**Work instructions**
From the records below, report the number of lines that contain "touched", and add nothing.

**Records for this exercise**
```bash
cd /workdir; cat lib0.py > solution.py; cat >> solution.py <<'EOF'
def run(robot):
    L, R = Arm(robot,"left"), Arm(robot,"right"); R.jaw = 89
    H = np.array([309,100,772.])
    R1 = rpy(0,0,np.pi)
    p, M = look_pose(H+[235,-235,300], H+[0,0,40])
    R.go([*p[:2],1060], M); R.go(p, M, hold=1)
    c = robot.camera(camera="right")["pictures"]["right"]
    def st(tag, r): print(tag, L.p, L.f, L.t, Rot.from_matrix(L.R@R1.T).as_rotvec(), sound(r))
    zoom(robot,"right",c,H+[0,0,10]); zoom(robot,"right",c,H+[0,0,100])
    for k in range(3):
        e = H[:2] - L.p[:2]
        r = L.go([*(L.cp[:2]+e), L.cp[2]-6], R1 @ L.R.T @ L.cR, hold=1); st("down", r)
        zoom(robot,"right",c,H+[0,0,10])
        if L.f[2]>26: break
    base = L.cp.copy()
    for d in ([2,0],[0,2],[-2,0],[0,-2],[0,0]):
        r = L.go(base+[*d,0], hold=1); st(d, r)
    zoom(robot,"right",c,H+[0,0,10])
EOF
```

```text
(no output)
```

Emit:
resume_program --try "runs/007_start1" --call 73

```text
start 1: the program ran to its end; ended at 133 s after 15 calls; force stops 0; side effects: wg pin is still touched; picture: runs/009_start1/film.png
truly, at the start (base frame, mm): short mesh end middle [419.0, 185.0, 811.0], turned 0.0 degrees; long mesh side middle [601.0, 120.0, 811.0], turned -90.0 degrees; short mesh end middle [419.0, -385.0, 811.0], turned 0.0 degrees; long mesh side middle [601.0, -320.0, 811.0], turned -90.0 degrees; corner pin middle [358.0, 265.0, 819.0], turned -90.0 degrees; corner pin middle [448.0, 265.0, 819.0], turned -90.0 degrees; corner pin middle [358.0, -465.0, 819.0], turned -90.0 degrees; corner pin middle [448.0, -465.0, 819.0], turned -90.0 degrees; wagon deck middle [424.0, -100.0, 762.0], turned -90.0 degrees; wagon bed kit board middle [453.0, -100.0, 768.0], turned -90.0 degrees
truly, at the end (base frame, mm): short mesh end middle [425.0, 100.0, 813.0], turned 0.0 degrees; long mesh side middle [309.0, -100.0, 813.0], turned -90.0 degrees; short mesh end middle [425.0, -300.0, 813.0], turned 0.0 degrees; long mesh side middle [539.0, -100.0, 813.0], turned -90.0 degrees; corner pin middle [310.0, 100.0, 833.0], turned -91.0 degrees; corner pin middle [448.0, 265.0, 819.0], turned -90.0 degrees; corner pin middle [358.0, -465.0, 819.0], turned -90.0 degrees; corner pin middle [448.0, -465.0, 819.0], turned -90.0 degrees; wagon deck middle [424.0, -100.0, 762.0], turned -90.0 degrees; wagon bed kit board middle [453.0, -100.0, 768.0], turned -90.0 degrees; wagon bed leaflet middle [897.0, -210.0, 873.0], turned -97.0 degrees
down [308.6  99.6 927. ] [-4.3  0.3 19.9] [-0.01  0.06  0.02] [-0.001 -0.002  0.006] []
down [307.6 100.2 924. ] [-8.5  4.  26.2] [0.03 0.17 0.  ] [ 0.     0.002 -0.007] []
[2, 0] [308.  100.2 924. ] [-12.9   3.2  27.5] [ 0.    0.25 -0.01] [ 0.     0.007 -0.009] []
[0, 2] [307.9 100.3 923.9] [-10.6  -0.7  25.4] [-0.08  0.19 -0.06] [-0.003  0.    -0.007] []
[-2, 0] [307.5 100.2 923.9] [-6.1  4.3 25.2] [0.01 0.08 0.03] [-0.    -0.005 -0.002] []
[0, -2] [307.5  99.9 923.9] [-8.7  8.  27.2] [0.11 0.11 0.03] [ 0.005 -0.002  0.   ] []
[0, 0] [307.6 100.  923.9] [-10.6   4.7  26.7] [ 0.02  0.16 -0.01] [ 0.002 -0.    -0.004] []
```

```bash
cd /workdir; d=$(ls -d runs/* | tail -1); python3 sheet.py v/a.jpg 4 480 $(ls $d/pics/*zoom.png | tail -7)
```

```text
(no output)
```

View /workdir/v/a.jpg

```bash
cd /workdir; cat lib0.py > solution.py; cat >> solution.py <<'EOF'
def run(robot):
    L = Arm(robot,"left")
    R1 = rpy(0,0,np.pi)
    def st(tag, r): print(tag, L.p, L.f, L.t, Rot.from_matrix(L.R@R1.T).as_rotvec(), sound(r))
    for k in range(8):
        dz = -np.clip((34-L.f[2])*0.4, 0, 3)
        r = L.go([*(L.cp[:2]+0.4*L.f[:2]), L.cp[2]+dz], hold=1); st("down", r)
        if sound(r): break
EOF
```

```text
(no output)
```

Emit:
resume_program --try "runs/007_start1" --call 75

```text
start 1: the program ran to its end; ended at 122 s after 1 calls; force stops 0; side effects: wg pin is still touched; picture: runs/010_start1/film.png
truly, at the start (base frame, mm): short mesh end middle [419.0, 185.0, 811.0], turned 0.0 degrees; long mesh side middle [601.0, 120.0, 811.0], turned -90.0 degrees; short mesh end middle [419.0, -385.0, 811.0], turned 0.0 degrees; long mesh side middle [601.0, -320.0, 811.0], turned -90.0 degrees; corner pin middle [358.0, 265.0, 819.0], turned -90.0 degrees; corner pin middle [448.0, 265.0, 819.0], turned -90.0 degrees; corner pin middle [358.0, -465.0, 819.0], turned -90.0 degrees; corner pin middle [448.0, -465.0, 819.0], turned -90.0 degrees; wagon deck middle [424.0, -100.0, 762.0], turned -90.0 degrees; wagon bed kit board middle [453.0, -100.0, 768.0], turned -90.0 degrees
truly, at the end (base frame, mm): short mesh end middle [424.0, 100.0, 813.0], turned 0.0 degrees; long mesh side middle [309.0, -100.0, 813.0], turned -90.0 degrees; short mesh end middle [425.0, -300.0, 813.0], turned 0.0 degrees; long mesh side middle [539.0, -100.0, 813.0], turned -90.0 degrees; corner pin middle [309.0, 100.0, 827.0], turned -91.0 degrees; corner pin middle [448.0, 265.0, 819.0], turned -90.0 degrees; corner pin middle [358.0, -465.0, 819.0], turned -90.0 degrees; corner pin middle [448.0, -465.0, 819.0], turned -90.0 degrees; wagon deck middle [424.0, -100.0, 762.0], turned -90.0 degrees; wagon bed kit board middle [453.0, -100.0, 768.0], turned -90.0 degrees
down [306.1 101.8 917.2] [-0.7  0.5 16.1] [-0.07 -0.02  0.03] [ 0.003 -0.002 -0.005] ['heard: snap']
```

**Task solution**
2